Thus was born America’s “nativism” movement, whose progeny would include the modern version of the Ku Klux Klan. Cultural tensions further escalated with America’s entry into World War I and the widespread distrust of the “hypenated” Americans. “Any man who carries a hyphen about with him carries a dagger that he is ready to plunge into the vitals of this Republic whenever he gets ready,” groused President Woodrow Wilson. Sauerkraut was renamed “liberty cabbage.” German music, especially Wagner’s, was banned from public concerts. Patriotic organizations sprang up by dozens, promulgating paranoia and intolerance as much as love of country. Jews and Catholics, groups ostensibly owing allegiances to foreign powers, were singled out as well. The verdict of an Indiana jury seemed to symbolize those ubiquitous passions. A murder defendant had been charged with shooting and killing an immigrant who had yelled, “To hell with the United States.” The panel took two minutes to find the shooter not guilty.

War’s end did little to diffuse such tensions, for new grounds for hysteria had popped up in the national psyche. Many Americans and their leaders observed the triumph of Lenin and Bolshevism in Russia, terrified that the worker revolution would sweep over the United States as well. The growth of labor unions and the corresponding rash of strikes and strike-related violence fueled the nation’s first “Red Scare.” Laws guaranteeing civil liberties were either ignored or suspended as so-called radicals were rounded up and persecuted. Politicans often parroted the suggestion of one opinion leader who suggested the S.O.S. method of dealing with Reds—“Ship or shoot. I believe we should place them all on a ship of stone, with sails of lead, and that their first stopping place should be hell.”

It was into this already volatile mix that Negroes such as W. E. B. Du Bois thrust their strident voices. Tens of thousands of black soldiers had fought and died for their country in the War and expected their patriotism to be rewarded with better treatment at home. When they returned to America, they found that life for their people had, if anything, gotten worse. Only now, white lynch mobs were likely to be met by Negro veterans bearing rifles and pistols, and the result was racial warfare unlike anything the nation had ever seen.

Civility, if it ever had really existed in the United States, had taken a long and bloody hiatus, and no place lived closer to outright anarchy than the bustling new oil city in the northeastern part of Oklahoma. Law enforcement of the time was nonexistent, ineffectual, or corrupt. As a result, the city became a famous haven for outlaws from across the country. Both north and south of the Frisco railroad tracks, whole streets were given over to speakeasies, drug dens, and brothels. “A vice ring consisting of newspapers and politicians operated a protection racket for illegal enterprises,” a University of Tulsa student wrote in his 1950 master’s thesis on early Tulsa politics. “Many crusades against open town conditions by newspapers in Tulsa’s boom years were said to result when the editors were denied their part of the payoff.”

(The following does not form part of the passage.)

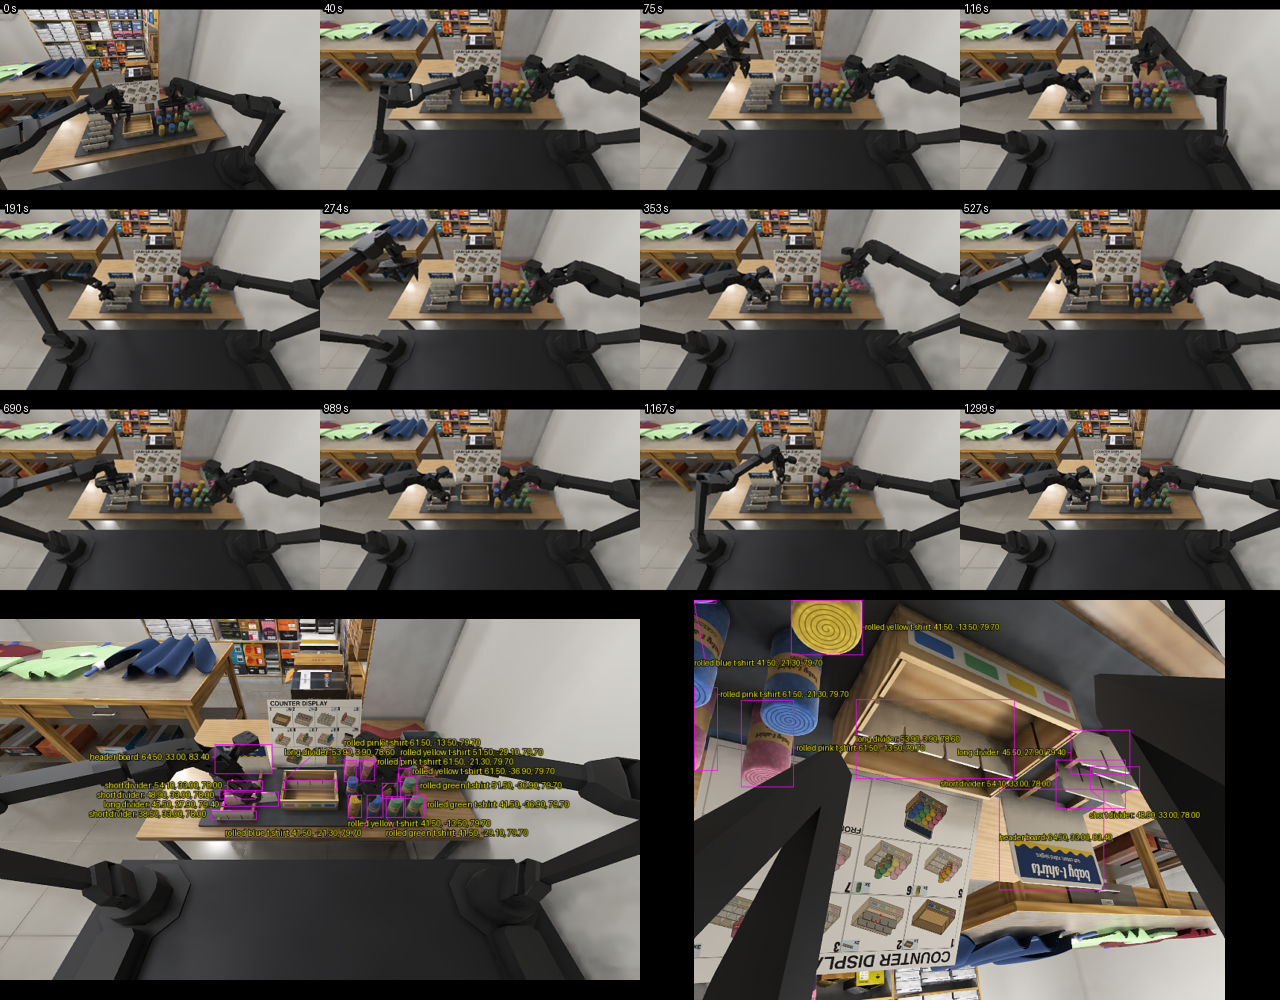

But more than anything else, Tulsa life was distinguished by the same deadly cocktail of paranoia in the guise of World War I patriotism, by religious, ethnic, and racial hatred, and by officially sanctioned lawlessness that made the new city a mecca for vigilantes, even by the lawless standards of that day. And in boomtown Tulsa, whites often had as much to fear from the mob as Negroes did, as a group of labor organizers learned in 1917.

That year, twelve members of the Industrial Workers of the World, a labor union then attempting to organize oil-field roughnecks, were arrested at their Tulsa headquarters and charged with vagrancy. The police raid apparently was precipitated by articles in the virulently antiunion Tulsa World, which implicated union members in the bombing of the home of a wealthy Tulsa oilman. No such evidence linking the Wobblies to the bombing was ever uncovered, but in the climate of the time, the World and the Tulsa mob, ancestor to the city’s KKK, were determined to claim a pound of flesh nonetheless. Unionization of the oil fields, according to a World editorial, threatened petroleum production, which in turn might jeopardize the ongoing war effort against Germany. While publicly opposed to organizations such as the Klan, Richard Lloyd Jones’s competitor, World publisher Eugene Lorton, often proved just as intemperate on other matters. The union question was certainly one of them.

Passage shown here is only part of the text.